We went to the 30th back in 2001, and I expected this to be like that. Boy, was I wrong.
That time, back in 2001, we were in our late forties, old youngsters. Even with added weight and grayer/lesser hair, the faces and forms were that of our youth. This time, we were verging on sixty, making us young oldsters. In those ten years we were not just a little heavier still, or more bald, or even more wrinkled, we looked less like who we were in the past and more like who will will be in the future.
Now, I could go on about how the fifties are when all our misdeeds show up. Those who had loved the sun or smoked or did both looked far older than others. Lord knows that menopause changes women in all sorts of ways. And some just got a set of genes that put them on the fast track to geezerdom.
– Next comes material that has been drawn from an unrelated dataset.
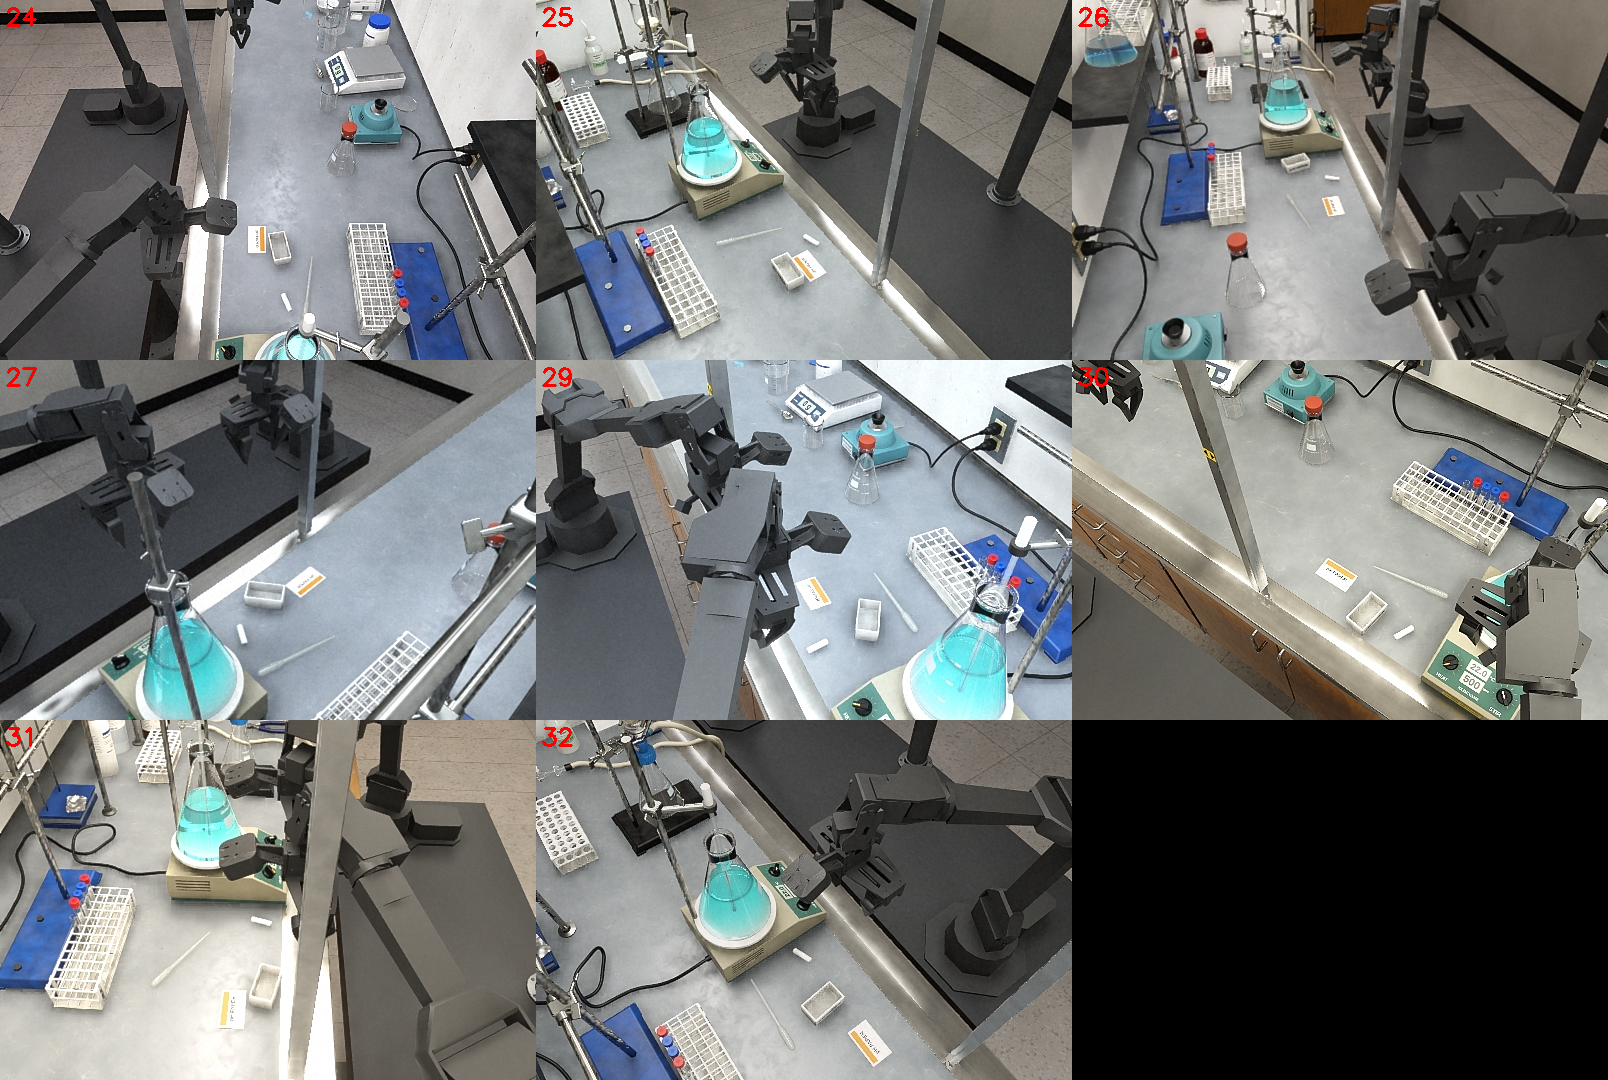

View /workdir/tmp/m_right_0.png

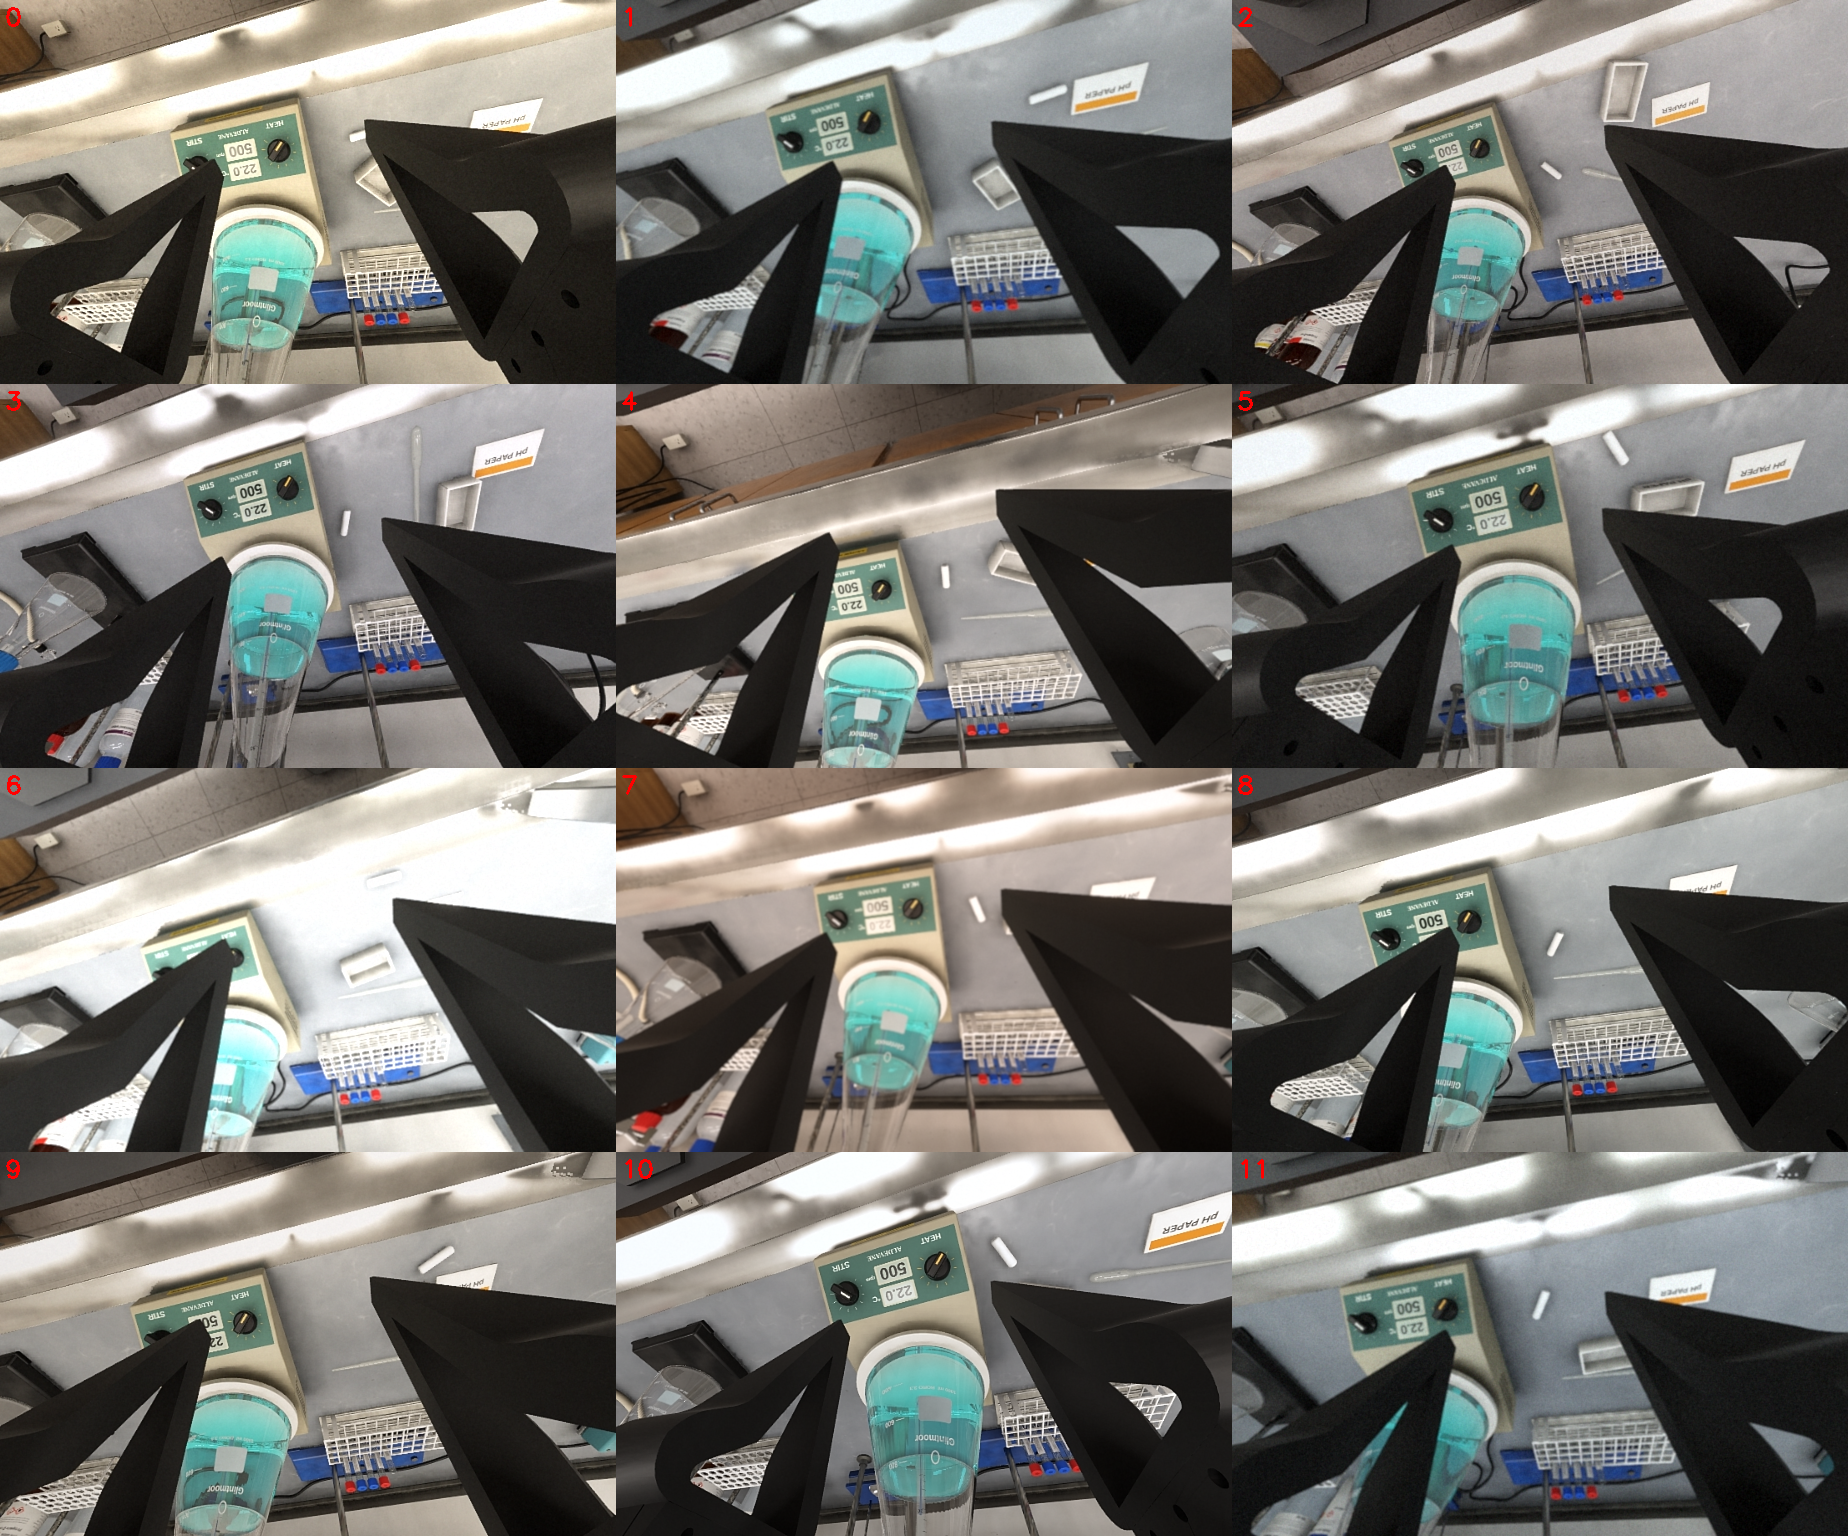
But what struck me is that we are done with youth. In some ways that is a bit sad, but in fact it is a great gift. The cliques and claques that were so important back then are gone now. The girls who would never have looked at me forty years ago were delighted to see me this time, and the boys who strutted and smirked now lumbered and smiled.
A tenderness pervaded the place, as we all tried to recognize faces we once adored or feared, cupped our ears against the din of the DJ, adjusted our glasses, or otherwise accommodated our age. No one had any advantage over another. No status or prestige was at stake. For four hours we forgave what we had not already forgot.
We think life a struggle, and in some ways it is - from finding a mate, to finding a job, to climbing the economic ladder as far as we can. But like boxers who finally tire out, we eventually stop punching at life and find ourselves clinging to it just to stand up. The adversary becomes the intimate.
We leaned upon each other that night, remembering our youth and bidding it farewell. We realized these were the only ones left who knew us then, in all our glory and shame. And without words, we fell in love with who we are more than who we were.